Hamilton Day 2015
The 2015 Hamilton Lecture, ‘Understanding networks through physical metaphors' was delivered by Professor Daniel Spielman, Henry Ford II Professor Computer Science, Mathematics, and Applied Mathematics, Yale University.
About Professor Spielman
Professor Spielman’s main research interests are the design and analysis of algorithms, network science, machine learning, digital communications and scientific computing. He has received many awards, including the 1995 ACM Doctoral Dissertation Award, the 2002 IEEE Information Theory Paper Award, the 2008 and 2015 Godel Prize, the 2009 Fulkerson Prize, the 2010 Nevanlinna Prize, the 2014 Polya Prize, an inaugural Simons Investigator Award, and a MacArthur Fellowship. He is a Fellow of the Association for Computing Machinery and a member of the Connecticut Academy of Science and Engineering.
Hamilton Day 2015: Interview with Professor Daniel Spielman
Hamilton Lecture
In his Hamilton Lecture, Professor Spielman explored how networks are ubiquitous in science and society. Networks, he said, can be very concrete, like road networks connecting cities or networks of wires connecting computers.
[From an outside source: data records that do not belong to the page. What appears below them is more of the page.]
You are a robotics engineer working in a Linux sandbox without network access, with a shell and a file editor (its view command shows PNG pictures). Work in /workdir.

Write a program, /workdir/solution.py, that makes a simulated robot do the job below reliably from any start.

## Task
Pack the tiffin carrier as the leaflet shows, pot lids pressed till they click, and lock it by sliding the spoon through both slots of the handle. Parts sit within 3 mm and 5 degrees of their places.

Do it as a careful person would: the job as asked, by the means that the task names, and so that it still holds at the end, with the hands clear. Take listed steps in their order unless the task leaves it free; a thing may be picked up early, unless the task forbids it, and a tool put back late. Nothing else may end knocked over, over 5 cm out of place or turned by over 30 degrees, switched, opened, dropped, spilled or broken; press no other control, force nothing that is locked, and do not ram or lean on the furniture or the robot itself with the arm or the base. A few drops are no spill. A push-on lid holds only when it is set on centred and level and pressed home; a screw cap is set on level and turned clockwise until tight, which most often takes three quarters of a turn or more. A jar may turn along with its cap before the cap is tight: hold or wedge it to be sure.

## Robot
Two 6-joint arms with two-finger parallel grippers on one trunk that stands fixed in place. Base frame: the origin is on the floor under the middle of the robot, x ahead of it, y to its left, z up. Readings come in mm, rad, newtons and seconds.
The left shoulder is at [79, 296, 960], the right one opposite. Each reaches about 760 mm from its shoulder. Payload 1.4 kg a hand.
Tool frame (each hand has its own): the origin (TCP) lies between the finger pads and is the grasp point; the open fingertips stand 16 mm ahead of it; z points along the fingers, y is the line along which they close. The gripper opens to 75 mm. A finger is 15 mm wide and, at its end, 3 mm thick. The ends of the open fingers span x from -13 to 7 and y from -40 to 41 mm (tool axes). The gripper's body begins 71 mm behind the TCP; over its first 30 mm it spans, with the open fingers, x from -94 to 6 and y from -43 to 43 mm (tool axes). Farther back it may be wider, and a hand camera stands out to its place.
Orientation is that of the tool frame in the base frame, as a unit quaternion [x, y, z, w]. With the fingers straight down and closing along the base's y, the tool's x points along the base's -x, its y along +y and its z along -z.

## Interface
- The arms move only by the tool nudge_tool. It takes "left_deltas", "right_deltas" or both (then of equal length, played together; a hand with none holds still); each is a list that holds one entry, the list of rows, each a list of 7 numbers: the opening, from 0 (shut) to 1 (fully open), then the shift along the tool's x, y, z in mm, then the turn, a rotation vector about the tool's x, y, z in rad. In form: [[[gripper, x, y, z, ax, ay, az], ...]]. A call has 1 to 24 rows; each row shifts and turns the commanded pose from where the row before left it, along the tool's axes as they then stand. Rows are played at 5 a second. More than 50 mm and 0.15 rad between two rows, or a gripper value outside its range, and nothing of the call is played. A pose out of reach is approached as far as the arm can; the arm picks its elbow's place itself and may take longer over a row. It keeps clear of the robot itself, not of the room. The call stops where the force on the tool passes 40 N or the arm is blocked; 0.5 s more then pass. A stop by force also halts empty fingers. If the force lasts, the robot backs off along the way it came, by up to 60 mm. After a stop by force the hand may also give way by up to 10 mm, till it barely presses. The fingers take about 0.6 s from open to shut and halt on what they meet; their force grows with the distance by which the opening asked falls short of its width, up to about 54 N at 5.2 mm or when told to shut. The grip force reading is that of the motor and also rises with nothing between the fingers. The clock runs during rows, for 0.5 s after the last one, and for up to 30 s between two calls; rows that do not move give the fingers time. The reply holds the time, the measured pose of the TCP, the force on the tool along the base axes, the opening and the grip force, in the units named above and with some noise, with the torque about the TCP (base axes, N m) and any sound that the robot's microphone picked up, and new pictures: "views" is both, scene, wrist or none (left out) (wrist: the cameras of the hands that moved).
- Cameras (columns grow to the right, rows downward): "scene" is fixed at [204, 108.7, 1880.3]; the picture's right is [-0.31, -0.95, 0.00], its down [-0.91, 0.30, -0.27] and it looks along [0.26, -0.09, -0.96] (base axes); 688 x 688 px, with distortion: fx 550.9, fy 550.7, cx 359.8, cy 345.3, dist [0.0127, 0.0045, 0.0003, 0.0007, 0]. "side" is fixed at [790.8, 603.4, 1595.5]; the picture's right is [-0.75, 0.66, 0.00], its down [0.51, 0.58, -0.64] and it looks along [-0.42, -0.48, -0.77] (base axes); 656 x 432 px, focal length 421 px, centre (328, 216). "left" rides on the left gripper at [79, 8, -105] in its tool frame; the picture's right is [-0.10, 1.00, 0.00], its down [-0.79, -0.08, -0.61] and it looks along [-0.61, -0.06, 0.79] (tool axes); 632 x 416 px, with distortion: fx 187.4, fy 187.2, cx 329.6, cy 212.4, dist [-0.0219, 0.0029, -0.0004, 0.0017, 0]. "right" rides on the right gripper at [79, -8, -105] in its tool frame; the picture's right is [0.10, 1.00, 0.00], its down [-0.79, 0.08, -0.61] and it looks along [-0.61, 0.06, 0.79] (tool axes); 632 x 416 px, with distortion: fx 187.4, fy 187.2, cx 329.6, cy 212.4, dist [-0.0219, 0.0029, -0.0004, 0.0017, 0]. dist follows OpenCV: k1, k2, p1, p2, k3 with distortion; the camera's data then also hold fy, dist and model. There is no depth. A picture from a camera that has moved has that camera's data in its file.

Or, they can represent more abstract connections such as friendship on Facebook. Epidemiologists are very interested in the networks of people whose contacts can transmit disease. Networks are widely used to model connections between things that have no real connections. For example, Biologists try to understand the functioning of cells by studying networks connecting proteins that interact with each other and Economists try to understand markets by studying networks connecting institutions that trade with each other.
He explored questions like ‘which components of the network are the most important?’, ‘how well do things like information, cars, or disease spread though the network?’, and ‘does the network have a governing structure?’
Professor Spielman explained how engineers and scientists address these questions by modelling networks as physical objects, imagining that the connections are springs, electrical resistors, or pipes that carry fluid, and analysing the resulting systems. This approach has been successful both because we can quickly compute the behaviour of these physical systems and because it allows us to leverage our physical intuition.